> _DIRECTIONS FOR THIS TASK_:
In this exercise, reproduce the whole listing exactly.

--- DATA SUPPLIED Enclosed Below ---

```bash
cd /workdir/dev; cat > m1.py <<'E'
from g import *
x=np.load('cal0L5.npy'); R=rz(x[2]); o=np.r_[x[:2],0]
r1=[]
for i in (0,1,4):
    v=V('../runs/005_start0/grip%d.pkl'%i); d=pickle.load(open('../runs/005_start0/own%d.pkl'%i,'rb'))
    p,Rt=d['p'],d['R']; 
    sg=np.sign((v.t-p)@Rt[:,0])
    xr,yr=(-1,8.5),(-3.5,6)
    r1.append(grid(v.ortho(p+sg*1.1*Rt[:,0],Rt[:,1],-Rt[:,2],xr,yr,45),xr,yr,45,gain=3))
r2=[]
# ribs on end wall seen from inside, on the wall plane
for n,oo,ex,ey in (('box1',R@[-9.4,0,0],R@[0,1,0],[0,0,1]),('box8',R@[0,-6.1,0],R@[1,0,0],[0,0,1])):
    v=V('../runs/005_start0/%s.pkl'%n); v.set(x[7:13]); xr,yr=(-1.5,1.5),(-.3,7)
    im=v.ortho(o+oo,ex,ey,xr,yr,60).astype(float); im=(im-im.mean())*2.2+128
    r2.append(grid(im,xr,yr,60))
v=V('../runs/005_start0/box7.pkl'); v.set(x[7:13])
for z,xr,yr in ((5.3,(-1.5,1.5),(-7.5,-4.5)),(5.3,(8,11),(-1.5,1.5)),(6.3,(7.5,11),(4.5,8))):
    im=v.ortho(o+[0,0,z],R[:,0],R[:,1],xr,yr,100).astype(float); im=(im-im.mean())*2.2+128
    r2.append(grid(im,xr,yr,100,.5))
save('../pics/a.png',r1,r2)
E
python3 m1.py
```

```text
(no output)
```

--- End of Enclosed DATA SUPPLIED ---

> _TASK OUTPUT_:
```bash
cd /workdir/dev; cat > m1.py <<'E'
from g import *
x=np.load('cal0L5.npy'); R=rz(x[2]); o=np.r_[x[:2],0]
r1=[]
for i in (0,1,4):
    v=V('../runs/005_start0/grip%d.pkl'%i); d=pickle.load(open('../runs/005_start0/own%d.pkl'%i,'rb'))
    p,Rt=d['p'],d['R']; 
    sg=np.sign((v.t-p)@Rt[:,0])
    xr,yr=(-1,8.5),(-3.5,6)
    r1.append(grid(v.ortho(p+sg*1.1*Rt[:,0],Rt[:,1],-Rt[:,2],xr,yr,45),xr,yr,45,gain=3))
r2=[]
# ribs on end wall seen from inside, on the wall plane
for n,oo,ex,ey in (('box1',R@[-9.4,0,0],R@[0,1,0],[0,0,1]),('box8',R@[0,-6.1,0],R@[1,0,0],[0,0,1])):
    v=V('../runs/005_start0/%s.pkl'%n); v.set(x[7:13]); xr,yr=(-1.5,1.5),(-.3,7)
    im=v.ortho(o+oo,ex,ey,xr,yr,60).astype(float); im=(im-im.mean())*2.2+128
    r2.append(grid(im,xr,yr,60))
v=V('../runs/005_start0/box7.pkl'); v.set(x[7:13])
for z,xr,yr in ((5.3,(-1.5,1.5),(-7.5,-4.5)),(5.3,(8,11),(-1.5,1.5)),(6.3,(7.5,11),(4.5,8))):
    im=v.ortho(o+[0,0,z],R[:,0],R[:,1],xr,yr,100).astype(float); im=(im-im.mean())*2.2+128
    r2.append(grid(im,xr,yr,100,.5))
save('../pics/a.png',r1,r2)
E
python3 m1.py
```

```text
(no output)
```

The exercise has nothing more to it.